How I Handle Loneliness on Thanksgiving

How I Handle Loneliness on Thanksgiving

Holidays can be tender if you are single, do not have kids, or your kids are with their other parent. I feel it too. When my boys are at their dad’s for Thanksgiving, the quiet in my house gets loud. I grew up the youngest in a Mexican family, then spent years celebrating with my former in-laws in DC. After the divorce, most of those invitations faded. It stung. I leaned into my friend group because being alone on a family-centered holiday can feel like standing outside looking in.

This year, I asked the girls group what they were doing. One of my single mom friends invited the kids and me over. The simple act felt like beautiful acceptance. Not everyone feels comfortable asking. It took me practice, a bunch of tries, and a deep desire to not spend the day swallowed by loneliness. If that is not you right now, I get it, and you’re not doing it wrong.

Let’s name it

If you are alone on Thanksgiving, by choice or not, it is normal to feel sad, lonely, angry, or numb. You might wish you had a big loving crew to laugh with while someone burns the rolls. You might miss the kids, a partner, a parent, or the version of you who used to have plans on this day. Nothing is wrong with you for wanting company.

If asking feels possible

  • Text one friend and be direct: “Do you have room at your table? If not, do you want to get pie with me and take a walk later?”

  • Suggest merging plans. Two small groups can make one cozy table.

  • Ask for specific help: “Can you hold space for me for 10 minutes today? I just need to be heard.” Holding space means they listen, do not fix, and do not make it about them.

If you prefer a solo day

You are allowed to craft a day that fits your energy.

  • Order your favorite takeout and make it an intentional ritual. Plate it nicely. Put on a movie you love. Pour your favorite drink.

  • Get outside. A quiet walk or short hike can help your body move some of the ache.

  • Call someone just to say hi. No need for the whole story. Connection in small sips still counts.

  • Volunteer in a way that feels doable. Soup kitchen, sandwich drop-offs, or writing cards to seniors. Giving can soften the edges of the day without erasing your feelings.

If the feelings swell

  • Set a timer for a 5-minute cry or journal burst. Let it out, then give yourself water and a few slow breaths with a hand on your chest.

  • Make a “comfort stack”: warm shower, soft clothes, weighted blanket or a firm pillow hug, and music that steadies you.

  • Limit scrolling if it spikes FOMO. Curate your intake for the day.

For parents who share custody

If your kids are away and the house feels wrong, try a small ritual. Light a candle for them at mealtime, send a quick “thinking of you” text without expecting a reply, or plan a mini Thanksgiving when they are back or before they leave. Your family can be out of sync with the calendar and still be real.

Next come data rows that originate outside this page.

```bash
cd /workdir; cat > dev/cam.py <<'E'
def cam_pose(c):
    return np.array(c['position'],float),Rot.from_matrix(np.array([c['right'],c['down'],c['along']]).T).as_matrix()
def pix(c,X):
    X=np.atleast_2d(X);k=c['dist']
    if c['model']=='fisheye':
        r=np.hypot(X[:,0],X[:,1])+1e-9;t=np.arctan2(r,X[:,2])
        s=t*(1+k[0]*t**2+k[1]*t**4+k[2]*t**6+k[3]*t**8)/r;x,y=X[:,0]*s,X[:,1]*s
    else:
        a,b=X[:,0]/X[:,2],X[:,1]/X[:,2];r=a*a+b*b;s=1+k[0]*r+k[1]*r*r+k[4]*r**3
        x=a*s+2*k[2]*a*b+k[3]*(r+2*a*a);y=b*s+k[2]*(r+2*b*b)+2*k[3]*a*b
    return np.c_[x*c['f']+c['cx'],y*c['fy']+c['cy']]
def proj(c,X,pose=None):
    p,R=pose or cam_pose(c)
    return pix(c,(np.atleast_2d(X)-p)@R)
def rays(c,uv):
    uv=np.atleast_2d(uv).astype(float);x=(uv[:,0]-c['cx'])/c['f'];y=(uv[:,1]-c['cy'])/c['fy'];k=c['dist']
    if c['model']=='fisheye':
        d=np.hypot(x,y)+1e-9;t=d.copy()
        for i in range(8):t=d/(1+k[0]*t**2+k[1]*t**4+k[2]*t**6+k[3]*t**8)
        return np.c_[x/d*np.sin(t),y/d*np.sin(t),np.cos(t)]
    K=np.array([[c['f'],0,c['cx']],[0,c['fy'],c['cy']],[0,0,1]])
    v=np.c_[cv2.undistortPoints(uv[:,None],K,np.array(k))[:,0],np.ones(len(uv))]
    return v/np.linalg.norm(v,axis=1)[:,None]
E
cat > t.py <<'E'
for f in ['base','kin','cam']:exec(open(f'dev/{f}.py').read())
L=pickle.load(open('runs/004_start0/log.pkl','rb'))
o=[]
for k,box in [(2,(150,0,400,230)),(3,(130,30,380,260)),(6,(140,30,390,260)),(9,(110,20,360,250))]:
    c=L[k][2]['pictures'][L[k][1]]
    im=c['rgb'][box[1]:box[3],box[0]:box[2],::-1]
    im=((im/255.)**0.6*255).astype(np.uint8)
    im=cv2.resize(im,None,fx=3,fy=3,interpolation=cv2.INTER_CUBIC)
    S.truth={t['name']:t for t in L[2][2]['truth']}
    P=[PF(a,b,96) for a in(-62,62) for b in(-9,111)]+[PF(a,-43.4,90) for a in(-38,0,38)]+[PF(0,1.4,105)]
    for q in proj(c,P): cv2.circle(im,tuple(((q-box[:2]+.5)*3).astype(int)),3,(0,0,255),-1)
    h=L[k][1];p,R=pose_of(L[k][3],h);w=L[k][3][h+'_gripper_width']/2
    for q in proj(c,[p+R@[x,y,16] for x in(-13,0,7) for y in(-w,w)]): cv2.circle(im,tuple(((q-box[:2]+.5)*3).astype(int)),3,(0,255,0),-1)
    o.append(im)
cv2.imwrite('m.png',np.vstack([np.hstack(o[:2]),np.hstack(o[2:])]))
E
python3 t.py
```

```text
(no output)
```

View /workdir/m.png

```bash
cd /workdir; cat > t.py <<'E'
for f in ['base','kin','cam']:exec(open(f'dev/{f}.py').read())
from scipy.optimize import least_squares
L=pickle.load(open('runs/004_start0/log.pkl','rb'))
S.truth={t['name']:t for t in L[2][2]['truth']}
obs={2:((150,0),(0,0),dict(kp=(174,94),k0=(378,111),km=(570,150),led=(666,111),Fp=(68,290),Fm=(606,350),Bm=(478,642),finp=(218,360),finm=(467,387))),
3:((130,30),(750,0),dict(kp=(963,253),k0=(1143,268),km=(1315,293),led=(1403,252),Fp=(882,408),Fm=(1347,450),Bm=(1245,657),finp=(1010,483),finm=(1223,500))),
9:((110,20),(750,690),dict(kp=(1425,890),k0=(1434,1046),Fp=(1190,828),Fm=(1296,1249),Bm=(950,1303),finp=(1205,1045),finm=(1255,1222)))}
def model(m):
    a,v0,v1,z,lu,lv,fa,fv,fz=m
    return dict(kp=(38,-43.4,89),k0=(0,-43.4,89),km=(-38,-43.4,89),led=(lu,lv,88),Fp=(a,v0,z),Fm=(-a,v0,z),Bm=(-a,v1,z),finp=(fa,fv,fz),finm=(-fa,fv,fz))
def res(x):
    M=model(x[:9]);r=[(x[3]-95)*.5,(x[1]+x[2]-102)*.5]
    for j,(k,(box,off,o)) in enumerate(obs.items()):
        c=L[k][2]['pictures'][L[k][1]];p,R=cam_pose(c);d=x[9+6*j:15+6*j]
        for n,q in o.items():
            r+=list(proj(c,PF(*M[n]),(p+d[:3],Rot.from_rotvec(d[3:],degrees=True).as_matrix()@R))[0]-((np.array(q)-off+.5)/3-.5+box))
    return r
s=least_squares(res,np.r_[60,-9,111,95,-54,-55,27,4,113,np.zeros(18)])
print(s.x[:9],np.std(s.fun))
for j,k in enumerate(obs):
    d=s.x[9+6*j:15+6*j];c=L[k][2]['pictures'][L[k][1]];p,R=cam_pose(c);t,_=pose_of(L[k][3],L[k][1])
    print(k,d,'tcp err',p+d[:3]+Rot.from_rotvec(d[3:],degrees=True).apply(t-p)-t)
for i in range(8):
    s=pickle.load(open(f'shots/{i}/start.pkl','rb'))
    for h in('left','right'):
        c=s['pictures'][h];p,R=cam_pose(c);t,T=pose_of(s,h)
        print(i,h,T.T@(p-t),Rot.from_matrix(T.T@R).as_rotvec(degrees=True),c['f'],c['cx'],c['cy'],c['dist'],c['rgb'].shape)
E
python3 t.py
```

If you want support with the loneliness

Touch deprivation and holiday grief often travel together. In my practice, sessions are consent led and pressure free. Sometimes what helps is simple: sitting side by side, holding a hand for one minute with a timer, or a quiet cuddle with lots of check-ins. You set the pace. You choose the yes. You can bring your tenderness without having to perform.

However you spend the day, please remember: you are allowed to want more connection, you are allowed to ask, you are allowed to choose quiet, and you are allowed to do the day your way.